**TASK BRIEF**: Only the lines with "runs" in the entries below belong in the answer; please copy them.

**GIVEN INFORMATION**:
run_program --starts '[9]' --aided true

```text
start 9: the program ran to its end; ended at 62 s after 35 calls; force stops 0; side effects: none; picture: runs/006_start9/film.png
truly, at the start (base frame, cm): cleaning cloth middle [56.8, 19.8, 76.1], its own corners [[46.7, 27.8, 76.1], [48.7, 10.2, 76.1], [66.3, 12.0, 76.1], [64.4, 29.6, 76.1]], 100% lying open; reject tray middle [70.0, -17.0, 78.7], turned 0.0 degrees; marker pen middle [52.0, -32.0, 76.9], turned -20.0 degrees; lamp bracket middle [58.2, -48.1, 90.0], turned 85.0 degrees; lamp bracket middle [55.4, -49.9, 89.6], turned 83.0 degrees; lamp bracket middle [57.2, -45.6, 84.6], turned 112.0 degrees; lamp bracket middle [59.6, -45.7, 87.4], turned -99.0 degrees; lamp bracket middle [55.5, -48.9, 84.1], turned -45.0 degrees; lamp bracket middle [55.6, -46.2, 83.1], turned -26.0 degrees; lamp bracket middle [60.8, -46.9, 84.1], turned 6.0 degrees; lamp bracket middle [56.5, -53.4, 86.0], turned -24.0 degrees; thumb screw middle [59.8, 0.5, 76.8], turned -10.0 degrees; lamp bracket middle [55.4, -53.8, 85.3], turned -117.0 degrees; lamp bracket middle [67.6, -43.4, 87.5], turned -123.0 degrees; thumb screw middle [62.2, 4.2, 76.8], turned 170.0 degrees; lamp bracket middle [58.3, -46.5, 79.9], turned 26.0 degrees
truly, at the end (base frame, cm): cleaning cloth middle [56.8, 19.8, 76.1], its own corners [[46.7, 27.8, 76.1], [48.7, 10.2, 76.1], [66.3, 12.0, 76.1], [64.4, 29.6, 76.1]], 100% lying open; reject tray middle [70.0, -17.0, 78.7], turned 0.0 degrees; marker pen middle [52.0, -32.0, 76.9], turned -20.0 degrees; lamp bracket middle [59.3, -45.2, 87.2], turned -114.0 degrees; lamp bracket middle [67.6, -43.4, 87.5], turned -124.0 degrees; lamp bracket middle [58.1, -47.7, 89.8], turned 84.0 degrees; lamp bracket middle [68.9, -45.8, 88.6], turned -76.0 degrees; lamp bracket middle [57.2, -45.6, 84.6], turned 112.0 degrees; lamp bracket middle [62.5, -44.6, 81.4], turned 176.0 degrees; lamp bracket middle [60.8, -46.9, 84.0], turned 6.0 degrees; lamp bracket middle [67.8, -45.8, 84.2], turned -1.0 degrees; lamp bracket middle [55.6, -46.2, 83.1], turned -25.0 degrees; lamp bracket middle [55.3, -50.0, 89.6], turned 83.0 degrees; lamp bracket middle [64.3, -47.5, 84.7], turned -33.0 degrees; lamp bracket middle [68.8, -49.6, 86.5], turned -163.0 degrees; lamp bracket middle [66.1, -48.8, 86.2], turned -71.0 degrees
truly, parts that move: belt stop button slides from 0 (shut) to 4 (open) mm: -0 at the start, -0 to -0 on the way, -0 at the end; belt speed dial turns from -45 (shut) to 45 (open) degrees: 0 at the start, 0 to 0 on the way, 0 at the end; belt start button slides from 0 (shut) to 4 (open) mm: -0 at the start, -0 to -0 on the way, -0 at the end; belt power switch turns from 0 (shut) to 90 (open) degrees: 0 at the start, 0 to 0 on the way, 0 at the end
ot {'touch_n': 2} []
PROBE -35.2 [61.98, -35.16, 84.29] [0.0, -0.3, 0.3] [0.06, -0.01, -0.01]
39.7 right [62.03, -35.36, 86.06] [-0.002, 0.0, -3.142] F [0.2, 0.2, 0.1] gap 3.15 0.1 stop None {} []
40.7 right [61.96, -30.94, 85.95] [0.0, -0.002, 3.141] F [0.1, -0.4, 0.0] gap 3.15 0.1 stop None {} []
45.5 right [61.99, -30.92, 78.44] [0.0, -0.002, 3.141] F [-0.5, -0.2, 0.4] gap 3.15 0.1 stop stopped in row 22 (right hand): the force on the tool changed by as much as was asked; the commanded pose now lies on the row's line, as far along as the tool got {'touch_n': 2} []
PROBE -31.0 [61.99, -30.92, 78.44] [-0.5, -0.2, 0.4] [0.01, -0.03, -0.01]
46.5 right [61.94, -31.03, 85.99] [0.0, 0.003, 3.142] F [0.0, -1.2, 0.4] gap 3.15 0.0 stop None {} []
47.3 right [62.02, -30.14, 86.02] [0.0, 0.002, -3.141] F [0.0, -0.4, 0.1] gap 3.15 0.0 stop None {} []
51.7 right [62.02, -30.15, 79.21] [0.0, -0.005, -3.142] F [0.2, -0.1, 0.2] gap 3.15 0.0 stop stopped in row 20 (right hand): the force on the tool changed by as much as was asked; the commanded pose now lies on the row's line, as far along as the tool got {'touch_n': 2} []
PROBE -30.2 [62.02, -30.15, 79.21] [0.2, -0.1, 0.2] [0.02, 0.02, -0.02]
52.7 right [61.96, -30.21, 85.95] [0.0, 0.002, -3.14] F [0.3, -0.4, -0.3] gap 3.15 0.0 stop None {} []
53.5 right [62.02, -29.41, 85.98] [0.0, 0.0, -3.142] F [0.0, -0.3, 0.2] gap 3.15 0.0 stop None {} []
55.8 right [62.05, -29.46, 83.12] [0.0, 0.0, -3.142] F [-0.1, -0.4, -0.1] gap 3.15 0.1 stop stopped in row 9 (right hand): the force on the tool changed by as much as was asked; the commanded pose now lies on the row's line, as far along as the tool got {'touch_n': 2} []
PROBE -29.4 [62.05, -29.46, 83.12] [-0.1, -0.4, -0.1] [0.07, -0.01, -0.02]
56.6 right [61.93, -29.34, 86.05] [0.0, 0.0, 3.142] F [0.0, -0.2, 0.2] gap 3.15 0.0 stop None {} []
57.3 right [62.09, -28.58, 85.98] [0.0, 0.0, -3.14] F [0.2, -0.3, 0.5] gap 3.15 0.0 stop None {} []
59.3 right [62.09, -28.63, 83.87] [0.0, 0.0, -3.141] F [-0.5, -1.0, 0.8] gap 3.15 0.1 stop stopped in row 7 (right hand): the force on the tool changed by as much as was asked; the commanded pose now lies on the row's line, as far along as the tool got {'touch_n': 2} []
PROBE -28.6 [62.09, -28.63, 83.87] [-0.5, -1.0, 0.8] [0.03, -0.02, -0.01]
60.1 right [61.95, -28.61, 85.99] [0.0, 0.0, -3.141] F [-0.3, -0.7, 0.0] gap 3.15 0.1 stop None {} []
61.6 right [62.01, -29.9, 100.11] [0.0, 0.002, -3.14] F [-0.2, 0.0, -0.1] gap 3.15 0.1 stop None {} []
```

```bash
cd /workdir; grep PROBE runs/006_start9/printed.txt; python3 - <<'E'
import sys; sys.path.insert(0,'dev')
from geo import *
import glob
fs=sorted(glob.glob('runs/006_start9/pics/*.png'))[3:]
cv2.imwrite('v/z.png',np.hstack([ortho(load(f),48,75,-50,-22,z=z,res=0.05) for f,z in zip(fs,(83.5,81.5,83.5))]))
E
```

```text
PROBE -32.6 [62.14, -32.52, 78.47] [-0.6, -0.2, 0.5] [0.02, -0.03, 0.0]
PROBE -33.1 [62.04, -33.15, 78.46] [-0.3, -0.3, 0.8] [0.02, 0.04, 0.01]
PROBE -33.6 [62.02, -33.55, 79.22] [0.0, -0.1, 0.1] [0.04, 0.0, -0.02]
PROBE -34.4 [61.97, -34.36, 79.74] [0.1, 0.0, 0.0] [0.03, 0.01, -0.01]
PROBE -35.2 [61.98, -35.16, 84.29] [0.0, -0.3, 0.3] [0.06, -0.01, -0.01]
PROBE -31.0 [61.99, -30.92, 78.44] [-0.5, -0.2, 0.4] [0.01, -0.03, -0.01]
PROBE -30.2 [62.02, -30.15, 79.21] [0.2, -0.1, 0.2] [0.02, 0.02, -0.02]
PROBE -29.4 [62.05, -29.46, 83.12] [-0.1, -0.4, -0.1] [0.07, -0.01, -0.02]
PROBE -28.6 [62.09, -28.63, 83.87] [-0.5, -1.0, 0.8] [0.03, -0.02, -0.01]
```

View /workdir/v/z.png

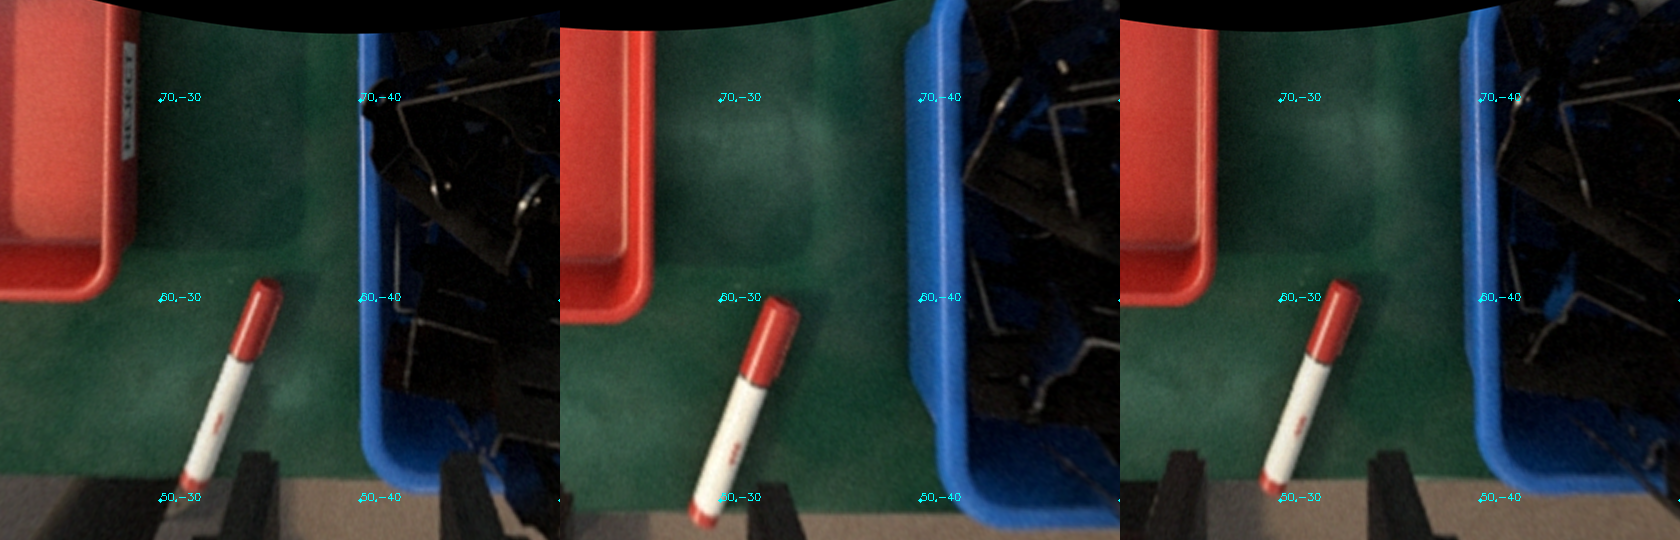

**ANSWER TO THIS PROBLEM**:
start 9: the program ran to its end; ended at 62 s after 35 calls; force stops 0; side effects: none; picture: runs/006_start9/film.png
cd /workdir; grep PROBE runs/006_start9/printed.txt; python3 - <<'E'
fs=sorted(glob.glob('runs/006_start9/pics/*.png'))[3:]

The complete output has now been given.